Bandhan Financial institution shares declined 2.36 per cent on Monday, closing at Rs 182.61, after the financial institution reported a 65 per cent drop in web revenue to Rs 372 crore for the primary quarter of FY26 on Friday. Following this growth, must you purchase or promote the inventory? Here’s what analysts at international brokerages say:
Bandhan Financial institution Q1 FY26 monetary highlights
- Internet Revenue: Rs 372 crore, down 65 per cent from Rs 1,063 crore in Q1 FY25
- Whole Earnings: Rs 6,201.49 crore, up from Rs 6,081.73 crore in the identical quarter final yr
Regardless of the sharp decline in revenue, a number of international brokerage companies are optimistic on the financial institution’s inventory.
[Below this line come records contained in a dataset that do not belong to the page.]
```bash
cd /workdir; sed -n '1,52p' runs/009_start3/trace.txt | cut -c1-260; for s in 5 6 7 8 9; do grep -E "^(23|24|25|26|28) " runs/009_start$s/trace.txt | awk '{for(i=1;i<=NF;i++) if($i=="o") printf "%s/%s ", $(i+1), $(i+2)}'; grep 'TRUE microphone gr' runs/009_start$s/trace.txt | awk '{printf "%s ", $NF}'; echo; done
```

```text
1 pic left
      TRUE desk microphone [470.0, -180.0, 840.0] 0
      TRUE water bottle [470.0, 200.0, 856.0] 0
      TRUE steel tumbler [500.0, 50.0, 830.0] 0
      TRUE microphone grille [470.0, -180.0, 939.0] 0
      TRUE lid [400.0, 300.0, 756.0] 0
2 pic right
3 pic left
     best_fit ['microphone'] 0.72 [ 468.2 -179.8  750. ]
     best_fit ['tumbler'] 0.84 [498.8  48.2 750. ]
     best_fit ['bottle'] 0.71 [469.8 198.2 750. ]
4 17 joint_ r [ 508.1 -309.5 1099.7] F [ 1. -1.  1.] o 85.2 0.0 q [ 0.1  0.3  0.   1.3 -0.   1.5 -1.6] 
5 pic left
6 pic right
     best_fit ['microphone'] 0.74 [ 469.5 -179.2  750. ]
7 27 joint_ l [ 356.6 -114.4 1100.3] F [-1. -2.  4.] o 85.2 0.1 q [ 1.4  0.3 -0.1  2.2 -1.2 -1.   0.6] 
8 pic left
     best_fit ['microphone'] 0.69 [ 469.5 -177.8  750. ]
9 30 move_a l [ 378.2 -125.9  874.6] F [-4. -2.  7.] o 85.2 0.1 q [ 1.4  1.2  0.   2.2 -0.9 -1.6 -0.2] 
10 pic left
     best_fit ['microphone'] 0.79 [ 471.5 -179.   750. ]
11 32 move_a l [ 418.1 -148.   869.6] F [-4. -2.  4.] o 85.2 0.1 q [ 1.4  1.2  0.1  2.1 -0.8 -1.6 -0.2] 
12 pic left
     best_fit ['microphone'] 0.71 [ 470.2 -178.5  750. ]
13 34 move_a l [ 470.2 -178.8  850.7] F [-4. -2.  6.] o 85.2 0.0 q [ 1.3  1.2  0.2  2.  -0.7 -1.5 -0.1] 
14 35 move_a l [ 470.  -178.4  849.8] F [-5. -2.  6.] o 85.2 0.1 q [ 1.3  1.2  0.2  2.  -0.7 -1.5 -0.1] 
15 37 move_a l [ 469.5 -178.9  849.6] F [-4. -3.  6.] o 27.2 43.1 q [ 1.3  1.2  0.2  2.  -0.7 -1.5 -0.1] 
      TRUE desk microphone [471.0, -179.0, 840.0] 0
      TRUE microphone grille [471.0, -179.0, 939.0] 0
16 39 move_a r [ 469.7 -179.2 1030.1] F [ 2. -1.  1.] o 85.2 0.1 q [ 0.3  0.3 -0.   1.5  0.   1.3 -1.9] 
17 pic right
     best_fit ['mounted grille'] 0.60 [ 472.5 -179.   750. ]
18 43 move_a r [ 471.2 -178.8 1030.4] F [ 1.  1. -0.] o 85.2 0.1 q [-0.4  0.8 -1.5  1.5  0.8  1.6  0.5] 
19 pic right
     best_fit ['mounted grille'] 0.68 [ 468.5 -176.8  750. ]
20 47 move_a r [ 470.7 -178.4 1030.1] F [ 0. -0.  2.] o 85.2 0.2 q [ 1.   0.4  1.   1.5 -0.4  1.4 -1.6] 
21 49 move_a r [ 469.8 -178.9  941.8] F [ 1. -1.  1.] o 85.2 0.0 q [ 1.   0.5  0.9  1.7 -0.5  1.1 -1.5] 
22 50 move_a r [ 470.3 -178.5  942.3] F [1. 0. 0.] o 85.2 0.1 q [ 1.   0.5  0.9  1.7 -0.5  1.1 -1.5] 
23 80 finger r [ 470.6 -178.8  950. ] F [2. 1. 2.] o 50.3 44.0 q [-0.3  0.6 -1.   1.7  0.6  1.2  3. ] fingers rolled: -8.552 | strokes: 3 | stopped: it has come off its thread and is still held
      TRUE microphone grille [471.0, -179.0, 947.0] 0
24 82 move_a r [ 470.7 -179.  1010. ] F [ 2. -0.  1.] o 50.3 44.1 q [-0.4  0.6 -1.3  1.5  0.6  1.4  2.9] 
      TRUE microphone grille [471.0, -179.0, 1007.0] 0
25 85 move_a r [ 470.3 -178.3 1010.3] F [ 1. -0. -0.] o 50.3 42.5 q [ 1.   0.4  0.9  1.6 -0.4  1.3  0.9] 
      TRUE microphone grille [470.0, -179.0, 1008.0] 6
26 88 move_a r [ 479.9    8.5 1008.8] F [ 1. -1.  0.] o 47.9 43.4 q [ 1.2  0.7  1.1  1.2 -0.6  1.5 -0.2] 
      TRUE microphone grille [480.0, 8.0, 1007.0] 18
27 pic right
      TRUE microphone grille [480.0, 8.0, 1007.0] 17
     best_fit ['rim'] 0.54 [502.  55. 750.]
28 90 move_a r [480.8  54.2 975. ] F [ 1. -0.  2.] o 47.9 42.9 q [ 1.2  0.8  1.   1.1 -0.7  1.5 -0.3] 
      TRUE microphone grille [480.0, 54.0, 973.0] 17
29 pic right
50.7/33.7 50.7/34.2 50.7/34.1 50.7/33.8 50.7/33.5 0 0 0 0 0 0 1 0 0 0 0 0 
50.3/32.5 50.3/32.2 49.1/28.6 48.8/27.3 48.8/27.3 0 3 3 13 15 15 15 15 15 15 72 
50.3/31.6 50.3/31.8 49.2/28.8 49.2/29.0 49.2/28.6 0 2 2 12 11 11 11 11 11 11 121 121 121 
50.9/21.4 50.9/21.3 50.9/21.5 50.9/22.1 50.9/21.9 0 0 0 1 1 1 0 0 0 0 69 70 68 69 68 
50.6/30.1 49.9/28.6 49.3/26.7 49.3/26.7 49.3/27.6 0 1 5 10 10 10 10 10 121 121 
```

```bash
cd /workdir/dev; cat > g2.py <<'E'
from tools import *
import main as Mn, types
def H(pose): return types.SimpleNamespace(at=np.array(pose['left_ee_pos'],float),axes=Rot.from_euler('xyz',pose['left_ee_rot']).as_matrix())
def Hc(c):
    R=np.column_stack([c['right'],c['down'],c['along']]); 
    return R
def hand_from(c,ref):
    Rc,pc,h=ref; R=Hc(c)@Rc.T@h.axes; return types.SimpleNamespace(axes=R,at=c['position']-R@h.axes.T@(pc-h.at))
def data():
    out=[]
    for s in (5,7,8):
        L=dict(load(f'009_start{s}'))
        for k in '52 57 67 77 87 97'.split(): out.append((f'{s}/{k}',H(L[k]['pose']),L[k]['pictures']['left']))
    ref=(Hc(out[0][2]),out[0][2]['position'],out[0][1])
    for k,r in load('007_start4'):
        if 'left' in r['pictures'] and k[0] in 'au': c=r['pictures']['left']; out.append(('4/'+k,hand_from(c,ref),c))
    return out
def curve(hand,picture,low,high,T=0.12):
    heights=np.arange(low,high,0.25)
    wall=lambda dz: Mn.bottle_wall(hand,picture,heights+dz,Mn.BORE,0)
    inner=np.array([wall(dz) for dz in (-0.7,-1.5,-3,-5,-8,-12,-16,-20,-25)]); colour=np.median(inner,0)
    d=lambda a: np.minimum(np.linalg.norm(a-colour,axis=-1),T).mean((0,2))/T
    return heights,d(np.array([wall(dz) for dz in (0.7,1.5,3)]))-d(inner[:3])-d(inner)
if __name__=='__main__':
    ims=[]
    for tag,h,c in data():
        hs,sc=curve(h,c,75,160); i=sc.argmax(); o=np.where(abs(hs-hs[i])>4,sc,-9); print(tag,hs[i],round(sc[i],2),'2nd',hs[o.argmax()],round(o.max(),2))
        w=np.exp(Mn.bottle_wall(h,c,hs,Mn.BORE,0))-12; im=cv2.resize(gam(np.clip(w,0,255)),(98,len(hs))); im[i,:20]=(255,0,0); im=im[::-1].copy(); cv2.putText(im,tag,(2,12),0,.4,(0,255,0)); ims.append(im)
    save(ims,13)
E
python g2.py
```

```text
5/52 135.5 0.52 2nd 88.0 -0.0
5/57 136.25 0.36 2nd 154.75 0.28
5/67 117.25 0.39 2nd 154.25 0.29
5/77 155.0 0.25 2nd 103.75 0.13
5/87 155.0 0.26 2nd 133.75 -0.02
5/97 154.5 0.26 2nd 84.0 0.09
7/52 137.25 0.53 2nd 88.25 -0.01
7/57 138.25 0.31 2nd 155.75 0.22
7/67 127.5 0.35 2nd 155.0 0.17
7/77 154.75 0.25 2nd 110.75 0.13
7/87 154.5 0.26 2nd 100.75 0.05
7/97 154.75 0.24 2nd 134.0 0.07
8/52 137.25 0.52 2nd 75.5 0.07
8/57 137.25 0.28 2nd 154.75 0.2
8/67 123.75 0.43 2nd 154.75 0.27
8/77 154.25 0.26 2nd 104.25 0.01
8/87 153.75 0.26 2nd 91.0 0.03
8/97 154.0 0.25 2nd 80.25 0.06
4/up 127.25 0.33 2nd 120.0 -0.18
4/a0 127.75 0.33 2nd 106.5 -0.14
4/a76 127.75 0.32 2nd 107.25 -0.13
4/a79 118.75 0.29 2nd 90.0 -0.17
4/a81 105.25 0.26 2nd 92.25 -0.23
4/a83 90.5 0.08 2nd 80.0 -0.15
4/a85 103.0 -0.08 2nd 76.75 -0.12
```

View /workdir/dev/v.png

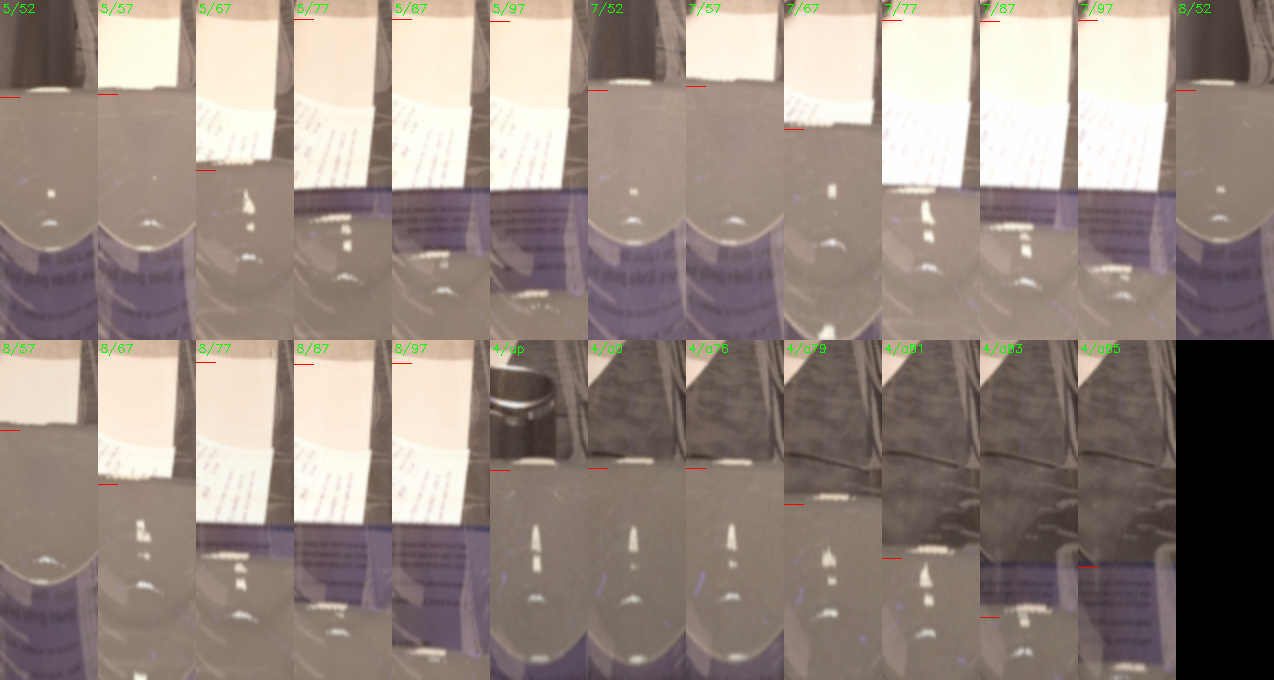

2 brokerages suggest shopping for Bandhan Financial institution shares — Notice down targets
Analysts at Jefferies and CLSA have advisable shopping for Bandhan Financial institution shares for long-term goal costs of Rs 215 and Rs 220, respectively.
Jefferies famous that the financial institution’s revenue of Rs 400 crore exceeded expectations. Nonetheless, the brokerage additionally cautioned that stress within the microfinance (MFI) section stays elevated. Moreover, the financial institution’s mortgage progress got here primarily from safer however lower-margin segments, placing stress on the Internet Curiosity Margin (NIM), it mentioned.
CLSA referred to as the Q1 efficiency ‘blended’ and highlighted that:
- Enchancment in slippages
- Development within the Particular Point out Account (SMA) ebook
- Mortgage ebook contraction because of continued challenges within the MFI section
Macquarie, JP Morgan have blended views; try scores
Macquarie has maintained an ‘outperform’ ranking on the personal lender inventory with a goal value of Rs 210. The brokerage famous that elevated slippages and better write-offs have pushed up credit score prices, and expects NIM to stay below stress within the close to time period.
In distinction, JP Morgan has retained a ‘impartial’ stance with a goal value of Rs 155. The agency additionally mentioned that:
- NIM and Pre-Provision Working Revenue (PPOP) margins are prone to keep below stress for the following few quarters
- A mortgage combine shift in direction of secured lending over microfinance might decrease yields
- Administration steerage means that credit score prices and NIM might stay weak in Q2, with a possible restoration in H2 FY26
(Disclaimer: The views/options/suggestions expressed right here on this article are solely by funding specialists. Zee Enterprise suggests its readers seek the advice of their funding advisers earlier than making any monetary resolution.)